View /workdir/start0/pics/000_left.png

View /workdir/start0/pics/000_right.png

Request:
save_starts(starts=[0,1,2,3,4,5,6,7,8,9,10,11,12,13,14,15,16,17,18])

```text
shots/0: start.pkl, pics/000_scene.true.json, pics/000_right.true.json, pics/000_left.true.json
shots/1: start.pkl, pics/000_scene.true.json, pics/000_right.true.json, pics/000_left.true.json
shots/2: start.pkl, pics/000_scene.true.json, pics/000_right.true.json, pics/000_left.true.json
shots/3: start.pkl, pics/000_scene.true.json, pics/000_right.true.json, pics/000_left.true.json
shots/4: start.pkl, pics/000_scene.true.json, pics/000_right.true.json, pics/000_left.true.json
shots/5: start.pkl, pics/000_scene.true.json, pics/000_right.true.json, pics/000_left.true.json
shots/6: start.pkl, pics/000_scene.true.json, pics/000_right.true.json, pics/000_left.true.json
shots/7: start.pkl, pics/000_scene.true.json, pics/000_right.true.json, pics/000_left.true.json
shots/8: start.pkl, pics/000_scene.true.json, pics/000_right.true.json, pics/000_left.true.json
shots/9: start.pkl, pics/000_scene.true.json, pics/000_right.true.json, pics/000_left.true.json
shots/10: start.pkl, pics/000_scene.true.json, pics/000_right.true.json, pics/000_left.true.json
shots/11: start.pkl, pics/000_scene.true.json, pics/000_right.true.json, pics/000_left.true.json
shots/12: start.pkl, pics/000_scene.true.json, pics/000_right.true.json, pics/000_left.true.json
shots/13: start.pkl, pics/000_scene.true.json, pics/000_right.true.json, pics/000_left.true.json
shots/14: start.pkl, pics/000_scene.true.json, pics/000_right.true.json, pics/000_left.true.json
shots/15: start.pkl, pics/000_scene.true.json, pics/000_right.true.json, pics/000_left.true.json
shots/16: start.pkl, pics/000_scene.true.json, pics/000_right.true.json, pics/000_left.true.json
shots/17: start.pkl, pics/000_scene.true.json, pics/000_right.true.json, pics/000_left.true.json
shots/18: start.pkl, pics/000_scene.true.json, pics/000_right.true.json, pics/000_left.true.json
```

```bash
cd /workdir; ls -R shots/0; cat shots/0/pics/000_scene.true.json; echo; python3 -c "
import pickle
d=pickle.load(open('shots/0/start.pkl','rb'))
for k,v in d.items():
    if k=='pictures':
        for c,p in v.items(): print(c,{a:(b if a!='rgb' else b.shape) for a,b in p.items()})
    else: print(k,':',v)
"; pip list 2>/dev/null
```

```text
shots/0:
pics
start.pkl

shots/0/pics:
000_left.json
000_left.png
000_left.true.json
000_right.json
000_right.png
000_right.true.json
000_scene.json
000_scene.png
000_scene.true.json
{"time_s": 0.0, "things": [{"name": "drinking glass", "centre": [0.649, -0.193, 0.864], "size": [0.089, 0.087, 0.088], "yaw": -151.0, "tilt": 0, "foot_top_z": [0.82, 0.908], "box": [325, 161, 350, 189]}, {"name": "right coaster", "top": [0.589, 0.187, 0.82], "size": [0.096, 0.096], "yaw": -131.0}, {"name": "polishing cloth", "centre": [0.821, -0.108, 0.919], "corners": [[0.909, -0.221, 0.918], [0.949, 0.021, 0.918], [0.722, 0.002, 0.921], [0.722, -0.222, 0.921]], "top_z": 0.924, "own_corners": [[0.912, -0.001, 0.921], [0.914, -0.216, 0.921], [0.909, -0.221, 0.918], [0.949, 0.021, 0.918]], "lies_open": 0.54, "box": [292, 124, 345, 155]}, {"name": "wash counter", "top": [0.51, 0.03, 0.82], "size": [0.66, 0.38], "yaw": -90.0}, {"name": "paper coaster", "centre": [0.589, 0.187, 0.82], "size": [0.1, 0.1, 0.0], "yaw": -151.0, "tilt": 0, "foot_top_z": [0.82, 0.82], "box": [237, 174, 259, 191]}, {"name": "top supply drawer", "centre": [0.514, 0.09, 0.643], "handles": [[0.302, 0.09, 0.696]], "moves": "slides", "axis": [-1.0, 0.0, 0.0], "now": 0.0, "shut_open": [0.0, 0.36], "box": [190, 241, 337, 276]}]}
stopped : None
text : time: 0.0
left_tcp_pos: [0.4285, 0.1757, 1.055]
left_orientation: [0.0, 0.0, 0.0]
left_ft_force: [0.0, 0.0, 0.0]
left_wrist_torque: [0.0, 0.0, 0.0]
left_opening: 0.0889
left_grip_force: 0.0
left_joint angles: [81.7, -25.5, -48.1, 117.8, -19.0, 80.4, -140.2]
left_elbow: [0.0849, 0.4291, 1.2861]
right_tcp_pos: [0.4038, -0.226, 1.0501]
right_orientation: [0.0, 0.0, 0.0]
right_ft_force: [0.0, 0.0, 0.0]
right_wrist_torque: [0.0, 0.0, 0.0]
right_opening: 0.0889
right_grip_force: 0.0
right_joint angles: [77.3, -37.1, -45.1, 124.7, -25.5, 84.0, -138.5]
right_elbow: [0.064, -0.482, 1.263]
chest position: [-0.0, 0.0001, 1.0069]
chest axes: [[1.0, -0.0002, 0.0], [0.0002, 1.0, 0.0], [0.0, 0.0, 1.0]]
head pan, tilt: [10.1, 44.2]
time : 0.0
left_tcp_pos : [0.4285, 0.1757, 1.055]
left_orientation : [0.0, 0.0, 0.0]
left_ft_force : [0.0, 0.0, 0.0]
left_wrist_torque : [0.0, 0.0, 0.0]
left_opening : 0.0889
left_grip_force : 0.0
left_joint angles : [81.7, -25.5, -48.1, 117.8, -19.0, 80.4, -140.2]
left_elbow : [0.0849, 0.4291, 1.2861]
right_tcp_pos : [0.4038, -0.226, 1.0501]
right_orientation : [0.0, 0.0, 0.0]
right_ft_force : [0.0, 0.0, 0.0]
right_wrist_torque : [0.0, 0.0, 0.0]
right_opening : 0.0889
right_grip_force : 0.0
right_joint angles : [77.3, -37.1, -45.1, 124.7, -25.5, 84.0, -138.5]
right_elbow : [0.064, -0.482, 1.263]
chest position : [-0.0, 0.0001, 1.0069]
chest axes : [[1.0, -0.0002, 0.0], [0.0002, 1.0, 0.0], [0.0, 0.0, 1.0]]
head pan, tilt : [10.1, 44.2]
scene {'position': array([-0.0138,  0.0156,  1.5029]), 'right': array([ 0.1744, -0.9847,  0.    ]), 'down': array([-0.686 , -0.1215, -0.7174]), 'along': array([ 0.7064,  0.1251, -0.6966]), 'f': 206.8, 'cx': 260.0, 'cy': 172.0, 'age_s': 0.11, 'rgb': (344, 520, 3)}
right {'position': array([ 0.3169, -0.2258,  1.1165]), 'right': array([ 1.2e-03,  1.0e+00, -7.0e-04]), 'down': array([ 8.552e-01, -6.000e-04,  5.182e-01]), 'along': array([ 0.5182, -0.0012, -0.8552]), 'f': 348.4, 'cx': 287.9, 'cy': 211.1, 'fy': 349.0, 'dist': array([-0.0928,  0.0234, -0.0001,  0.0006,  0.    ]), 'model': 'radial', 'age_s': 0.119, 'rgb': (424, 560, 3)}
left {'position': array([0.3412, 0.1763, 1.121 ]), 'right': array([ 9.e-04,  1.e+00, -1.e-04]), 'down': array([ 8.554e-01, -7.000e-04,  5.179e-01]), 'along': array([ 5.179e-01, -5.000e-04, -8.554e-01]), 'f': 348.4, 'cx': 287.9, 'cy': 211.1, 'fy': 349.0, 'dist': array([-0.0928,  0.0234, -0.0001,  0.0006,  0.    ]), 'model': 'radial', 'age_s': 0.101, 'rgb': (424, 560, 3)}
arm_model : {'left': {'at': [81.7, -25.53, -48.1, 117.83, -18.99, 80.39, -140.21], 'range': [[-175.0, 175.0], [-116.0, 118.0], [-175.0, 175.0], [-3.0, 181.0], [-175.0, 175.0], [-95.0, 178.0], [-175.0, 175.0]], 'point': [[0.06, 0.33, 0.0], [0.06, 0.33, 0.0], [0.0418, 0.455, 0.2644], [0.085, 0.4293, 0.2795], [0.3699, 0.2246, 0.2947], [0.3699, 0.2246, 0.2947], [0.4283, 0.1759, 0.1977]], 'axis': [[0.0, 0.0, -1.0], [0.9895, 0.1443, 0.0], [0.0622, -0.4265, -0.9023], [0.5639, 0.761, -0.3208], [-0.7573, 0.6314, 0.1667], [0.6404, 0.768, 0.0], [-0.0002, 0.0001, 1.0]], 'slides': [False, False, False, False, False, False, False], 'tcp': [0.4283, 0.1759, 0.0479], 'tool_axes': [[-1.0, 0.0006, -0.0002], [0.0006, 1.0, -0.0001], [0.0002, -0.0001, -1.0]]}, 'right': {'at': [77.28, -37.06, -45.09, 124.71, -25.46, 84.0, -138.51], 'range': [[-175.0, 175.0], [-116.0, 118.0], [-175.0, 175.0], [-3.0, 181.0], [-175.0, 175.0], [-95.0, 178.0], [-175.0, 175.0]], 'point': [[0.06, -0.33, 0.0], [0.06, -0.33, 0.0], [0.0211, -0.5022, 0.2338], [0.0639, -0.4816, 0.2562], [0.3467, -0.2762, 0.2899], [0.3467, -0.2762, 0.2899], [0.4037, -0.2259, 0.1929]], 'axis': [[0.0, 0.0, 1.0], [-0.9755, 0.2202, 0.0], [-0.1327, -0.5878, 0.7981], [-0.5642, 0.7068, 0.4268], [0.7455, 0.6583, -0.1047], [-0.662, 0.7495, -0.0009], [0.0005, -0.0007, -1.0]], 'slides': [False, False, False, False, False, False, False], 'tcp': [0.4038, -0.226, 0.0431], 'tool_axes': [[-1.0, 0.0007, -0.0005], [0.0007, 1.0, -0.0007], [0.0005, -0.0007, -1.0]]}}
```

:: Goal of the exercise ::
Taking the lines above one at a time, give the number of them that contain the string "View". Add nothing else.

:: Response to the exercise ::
2